Our research activities are focused on innovative semiconductor nano and quantum materials (III-V quantum nanowires, quantum dots and novel 2D heterostructures) and their use within diverse research areas spanning the fields of nano and quantum electronics, nano-optoelectronics and quantum photonics, as well as information technology and sensing. Along these avenues we pursue all stages from synthesis of nano and quantum materials to simulation and characterization of electronic, optical, structural, and charge carrier properties, as well as to device fabrication and probing device functionalities in regimes that are ruled by mesoscopic and quantum effects.

Quantum Nanowire Integrated Light Sources

Novel quantum-nanowire (NW) cavities on SOI-based platform are not only promising systems as integrated nanolaser sources for future on-chip optical interconnects, but may also enable directly integrated single and entangled states of light that can be efficiently coupled and computed on demand in underlying quantum circuits. One central theme of our work is to synthesize and explore the properties of quantum heterostructures (wells and dots) in NW cavities and further integrate these deterministically on 1D-waveguides (WG).

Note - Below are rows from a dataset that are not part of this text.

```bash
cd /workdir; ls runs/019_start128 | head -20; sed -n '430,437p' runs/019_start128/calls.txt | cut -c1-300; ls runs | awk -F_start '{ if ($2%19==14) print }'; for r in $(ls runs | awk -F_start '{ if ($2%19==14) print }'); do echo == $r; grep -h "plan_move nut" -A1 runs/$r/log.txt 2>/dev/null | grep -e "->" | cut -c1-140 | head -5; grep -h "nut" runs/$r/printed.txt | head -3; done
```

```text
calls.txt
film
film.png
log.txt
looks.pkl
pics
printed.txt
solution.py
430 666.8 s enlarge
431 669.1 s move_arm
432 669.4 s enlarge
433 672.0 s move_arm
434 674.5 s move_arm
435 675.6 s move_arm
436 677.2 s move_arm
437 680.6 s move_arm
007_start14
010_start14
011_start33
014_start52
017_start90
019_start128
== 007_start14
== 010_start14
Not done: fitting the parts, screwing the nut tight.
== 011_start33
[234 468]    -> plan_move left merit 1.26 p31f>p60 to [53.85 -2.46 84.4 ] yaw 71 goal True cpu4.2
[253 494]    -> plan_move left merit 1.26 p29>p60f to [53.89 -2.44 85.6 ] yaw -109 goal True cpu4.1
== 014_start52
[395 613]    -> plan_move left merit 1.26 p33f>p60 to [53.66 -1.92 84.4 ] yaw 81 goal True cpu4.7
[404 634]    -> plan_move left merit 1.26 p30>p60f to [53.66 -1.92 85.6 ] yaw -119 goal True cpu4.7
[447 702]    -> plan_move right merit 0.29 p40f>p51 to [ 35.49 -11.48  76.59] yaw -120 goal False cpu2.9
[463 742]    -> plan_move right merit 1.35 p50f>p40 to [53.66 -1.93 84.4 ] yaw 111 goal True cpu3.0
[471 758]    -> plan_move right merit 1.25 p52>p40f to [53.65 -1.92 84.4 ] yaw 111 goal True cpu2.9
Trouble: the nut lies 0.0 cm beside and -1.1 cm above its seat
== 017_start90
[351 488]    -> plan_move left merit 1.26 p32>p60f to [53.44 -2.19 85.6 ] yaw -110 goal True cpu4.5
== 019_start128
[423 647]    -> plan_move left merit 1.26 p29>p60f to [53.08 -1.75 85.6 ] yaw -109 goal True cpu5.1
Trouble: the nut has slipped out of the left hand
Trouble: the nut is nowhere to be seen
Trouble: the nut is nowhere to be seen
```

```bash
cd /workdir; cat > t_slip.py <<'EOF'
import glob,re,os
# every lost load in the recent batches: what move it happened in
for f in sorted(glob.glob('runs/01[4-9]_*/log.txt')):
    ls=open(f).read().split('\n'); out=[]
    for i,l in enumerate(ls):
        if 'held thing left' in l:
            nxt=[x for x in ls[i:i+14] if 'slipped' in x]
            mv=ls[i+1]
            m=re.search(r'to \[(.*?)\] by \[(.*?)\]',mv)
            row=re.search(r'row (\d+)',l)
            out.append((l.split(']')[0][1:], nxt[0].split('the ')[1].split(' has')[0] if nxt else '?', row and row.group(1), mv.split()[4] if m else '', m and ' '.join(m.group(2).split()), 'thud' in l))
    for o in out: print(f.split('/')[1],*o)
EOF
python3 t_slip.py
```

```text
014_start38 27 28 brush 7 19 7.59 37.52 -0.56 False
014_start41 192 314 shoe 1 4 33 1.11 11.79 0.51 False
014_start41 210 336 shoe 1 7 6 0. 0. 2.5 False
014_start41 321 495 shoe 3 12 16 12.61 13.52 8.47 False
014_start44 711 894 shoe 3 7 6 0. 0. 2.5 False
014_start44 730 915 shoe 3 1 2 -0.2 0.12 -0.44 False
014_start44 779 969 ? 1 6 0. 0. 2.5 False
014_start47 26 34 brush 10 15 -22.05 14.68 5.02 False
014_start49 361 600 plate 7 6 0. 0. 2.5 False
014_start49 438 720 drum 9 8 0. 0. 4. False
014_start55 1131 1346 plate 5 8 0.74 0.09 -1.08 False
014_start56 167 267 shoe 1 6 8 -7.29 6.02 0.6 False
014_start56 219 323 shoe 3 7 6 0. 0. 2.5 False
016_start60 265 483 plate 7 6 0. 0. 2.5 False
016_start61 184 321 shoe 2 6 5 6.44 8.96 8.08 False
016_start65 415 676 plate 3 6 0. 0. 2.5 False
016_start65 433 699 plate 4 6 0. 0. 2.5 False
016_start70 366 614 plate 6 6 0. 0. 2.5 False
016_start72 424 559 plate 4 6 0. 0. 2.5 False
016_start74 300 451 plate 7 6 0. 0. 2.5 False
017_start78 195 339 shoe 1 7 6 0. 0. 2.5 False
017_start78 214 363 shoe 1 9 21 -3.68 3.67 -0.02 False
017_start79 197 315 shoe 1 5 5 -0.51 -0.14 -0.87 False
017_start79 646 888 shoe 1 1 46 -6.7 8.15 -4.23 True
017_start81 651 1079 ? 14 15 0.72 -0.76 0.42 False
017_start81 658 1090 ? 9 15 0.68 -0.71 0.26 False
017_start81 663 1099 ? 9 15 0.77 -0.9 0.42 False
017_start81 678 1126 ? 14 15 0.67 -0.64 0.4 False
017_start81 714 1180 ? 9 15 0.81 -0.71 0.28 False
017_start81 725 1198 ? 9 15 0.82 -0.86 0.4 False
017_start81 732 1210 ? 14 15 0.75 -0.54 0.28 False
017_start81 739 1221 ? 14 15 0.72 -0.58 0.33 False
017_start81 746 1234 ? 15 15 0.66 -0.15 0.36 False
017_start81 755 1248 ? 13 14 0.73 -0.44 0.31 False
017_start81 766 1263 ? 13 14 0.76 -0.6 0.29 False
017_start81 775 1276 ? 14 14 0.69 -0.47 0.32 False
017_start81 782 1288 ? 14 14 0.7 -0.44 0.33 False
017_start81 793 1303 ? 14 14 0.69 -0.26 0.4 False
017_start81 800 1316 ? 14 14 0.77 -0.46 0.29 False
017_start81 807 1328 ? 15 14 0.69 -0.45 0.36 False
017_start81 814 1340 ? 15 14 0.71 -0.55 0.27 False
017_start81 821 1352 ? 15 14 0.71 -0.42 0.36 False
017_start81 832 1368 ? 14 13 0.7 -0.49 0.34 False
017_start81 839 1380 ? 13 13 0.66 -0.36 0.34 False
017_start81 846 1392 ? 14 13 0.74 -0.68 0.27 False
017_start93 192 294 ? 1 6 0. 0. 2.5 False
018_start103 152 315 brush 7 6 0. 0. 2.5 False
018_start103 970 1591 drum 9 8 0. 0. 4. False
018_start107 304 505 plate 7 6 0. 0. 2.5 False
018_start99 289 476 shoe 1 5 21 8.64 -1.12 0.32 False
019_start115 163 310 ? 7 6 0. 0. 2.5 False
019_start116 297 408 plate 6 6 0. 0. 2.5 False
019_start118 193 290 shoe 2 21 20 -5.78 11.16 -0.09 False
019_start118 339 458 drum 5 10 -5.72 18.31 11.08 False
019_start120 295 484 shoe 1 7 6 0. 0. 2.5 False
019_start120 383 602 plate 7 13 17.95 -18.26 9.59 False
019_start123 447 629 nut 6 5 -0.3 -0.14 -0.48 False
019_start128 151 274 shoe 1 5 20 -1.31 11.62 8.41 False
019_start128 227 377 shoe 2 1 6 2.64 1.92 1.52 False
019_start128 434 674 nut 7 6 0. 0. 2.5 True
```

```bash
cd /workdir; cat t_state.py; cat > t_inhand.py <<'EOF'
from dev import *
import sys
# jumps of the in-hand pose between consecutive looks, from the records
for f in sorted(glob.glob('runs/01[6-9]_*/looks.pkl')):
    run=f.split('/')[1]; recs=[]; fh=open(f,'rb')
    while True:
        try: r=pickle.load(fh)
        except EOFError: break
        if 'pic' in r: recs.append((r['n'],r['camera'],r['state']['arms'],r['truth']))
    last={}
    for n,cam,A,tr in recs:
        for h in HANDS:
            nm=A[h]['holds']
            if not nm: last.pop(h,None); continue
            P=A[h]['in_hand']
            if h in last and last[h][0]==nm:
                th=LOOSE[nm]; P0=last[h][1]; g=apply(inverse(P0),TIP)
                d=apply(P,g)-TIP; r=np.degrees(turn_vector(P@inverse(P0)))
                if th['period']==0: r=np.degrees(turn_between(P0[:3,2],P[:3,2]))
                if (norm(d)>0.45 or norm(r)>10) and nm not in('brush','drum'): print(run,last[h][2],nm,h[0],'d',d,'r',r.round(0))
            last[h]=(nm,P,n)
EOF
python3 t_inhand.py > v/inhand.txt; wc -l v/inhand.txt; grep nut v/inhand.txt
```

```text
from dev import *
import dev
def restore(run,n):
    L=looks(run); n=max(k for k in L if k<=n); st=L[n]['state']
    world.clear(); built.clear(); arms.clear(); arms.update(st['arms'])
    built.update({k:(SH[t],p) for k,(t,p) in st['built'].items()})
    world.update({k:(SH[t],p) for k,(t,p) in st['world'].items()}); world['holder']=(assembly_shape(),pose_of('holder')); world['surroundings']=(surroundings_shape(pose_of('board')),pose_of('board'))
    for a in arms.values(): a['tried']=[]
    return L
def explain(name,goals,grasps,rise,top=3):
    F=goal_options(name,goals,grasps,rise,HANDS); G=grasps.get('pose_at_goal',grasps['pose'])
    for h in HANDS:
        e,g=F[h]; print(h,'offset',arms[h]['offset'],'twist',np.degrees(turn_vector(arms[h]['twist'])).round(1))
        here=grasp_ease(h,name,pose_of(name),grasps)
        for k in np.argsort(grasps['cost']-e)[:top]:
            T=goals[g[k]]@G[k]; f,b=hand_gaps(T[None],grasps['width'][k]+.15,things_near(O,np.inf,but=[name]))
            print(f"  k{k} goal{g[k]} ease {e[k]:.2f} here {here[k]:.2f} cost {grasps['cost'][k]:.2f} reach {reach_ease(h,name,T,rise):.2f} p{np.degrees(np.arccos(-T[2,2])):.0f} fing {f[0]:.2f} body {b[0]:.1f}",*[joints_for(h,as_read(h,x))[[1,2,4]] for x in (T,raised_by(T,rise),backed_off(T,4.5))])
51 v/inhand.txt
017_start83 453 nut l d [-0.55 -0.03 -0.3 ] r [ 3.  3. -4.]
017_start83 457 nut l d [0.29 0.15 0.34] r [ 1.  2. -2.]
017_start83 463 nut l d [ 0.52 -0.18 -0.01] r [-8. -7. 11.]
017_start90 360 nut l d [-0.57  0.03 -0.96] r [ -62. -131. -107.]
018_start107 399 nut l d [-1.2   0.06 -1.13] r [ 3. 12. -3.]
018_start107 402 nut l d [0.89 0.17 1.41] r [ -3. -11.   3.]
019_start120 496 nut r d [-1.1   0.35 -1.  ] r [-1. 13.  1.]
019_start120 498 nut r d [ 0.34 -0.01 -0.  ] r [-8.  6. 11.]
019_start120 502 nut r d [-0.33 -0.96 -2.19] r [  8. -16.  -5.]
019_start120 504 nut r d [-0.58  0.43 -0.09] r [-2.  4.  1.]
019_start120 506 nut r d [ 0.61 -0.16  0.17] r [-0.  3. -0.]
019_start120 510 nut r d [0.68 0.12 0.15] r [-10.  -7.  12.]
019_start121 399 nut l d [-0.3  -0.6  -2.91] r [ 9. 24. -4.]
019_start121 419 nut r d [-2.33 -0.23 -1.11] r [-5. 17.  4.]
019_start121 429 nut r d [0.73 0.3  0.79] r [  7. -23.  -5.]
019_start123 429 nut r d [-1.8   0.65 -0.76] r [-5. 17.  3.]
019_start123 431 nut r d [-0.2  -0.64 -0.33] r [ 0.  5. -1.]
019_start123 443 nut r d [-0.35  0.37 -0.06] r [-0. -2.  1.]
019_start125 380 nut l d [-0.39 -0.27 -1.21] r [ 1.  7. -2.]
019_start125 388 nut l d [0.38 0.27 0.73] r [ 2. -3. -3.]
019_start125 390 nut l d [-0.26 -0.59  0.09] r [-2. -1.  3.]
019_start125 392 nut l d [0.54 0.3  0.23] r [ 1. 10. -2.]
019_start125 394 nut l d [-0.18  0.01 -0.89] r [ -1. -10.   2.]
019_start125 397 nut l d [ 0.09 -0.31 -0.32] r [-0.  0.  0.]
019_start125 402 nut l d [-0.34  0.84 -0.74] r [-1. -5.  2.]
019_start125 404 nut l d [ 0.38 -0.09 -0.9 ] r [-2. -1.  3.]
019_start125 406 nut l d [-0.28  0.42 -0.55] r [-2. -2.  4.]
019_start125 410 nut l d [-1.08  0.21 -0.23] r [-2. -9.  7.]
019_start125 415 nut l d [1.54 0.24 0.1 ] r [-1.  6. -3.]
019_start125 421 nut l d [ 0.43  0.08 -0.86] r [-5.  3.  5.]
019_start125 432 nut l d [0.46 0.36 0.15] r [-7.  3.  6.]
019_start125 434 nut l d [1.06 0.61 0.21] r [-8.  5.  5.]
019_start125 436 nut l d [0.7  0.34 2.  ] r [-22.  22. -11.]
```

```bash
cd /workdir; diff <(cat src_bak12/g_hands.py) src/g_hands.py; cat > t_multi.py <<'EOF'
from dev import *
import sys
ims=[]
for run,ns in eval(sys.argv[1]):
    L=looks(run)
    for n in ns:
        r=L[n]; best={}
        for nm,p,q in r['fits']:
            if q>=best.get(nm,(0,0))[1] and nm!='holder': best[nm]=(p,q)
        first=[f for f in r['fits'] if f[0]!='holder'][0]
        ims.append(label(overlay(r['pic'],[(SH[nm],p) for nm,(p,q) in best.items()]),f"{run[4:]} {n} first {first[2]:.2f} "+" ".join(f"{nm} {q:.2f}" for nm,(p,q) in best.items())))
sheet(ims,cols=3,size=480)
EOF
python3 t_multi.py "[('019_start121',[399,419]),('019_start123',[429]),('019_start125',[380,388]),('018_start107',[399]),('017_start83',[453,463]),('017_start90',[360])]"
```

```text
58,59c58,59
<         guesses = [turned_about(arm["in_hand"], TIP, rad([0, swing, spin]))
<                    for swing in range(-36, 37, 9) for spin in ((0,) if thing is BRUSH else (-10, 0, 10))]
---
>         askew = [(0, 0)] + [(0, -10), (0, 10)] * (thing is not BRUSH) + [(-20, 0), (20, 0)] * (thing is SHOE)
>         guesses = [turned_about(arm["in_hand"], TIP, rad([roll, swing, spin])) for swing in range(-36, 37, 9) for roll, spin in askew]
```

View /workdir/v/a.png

Our vision towards quantum optical circuits is to thereby exploit chiral optical effects in 1D-WG geometries, which will enable coupling of circularly polarized exciton spin states from NW-quantum dot (QD) emitters to chiral points for bi- and uni-directional propagation of exciton spin-states. Such demonstration to map polarization entanglement into path entanglement may enable large arrays of deterministic NW-QD/WG systems and to realize cascaded quantum states much needed for quantum information processing.

Selected Publications

  • B. Loitsch, D. Rudolph, S. Morkötter, M. Döblinger, G. Grimaldi, L. Hanschke, S. Matich, E. Parzinger, U. Wurstbauer, G. Abstreiter, J. J. Finley, and G. Koblmüller: “Tunable quantum confinement in ultrathin, optically active semiconductor nanowires via reverse reaction growth”, Advanced Materials 27, 2195 (2015).
  • B. Loitsch, M. Müller, J. Winnerl, P. Veit, D. Rudolph, G. Abstreiter, J. J. Finley, F. Bertram, J. Christen, and G. Koblmüller: “Microscopic nature of crystal phase quantum dots in ultrathin GaAs nanowires by nanoscale luminescence characterization”, New Journal of Physics 18, 063009 (2016).
  • T. Stettner, A. Thurn, M. Döblinger, M. O. Hill, J. Bissinger, S. Matich, T. Kostenbader, D. Ruhstorfer, H. Riedl, M. Kaniber, L. J. Lauhon, J. J. Finley, and G. Koblmüller: “Tuning lasing emission towards telecommunication wavelengths in GaAs-(In,Al)GaAs core-multishell nanowires”, Nano Letters 18, 6292 (2018).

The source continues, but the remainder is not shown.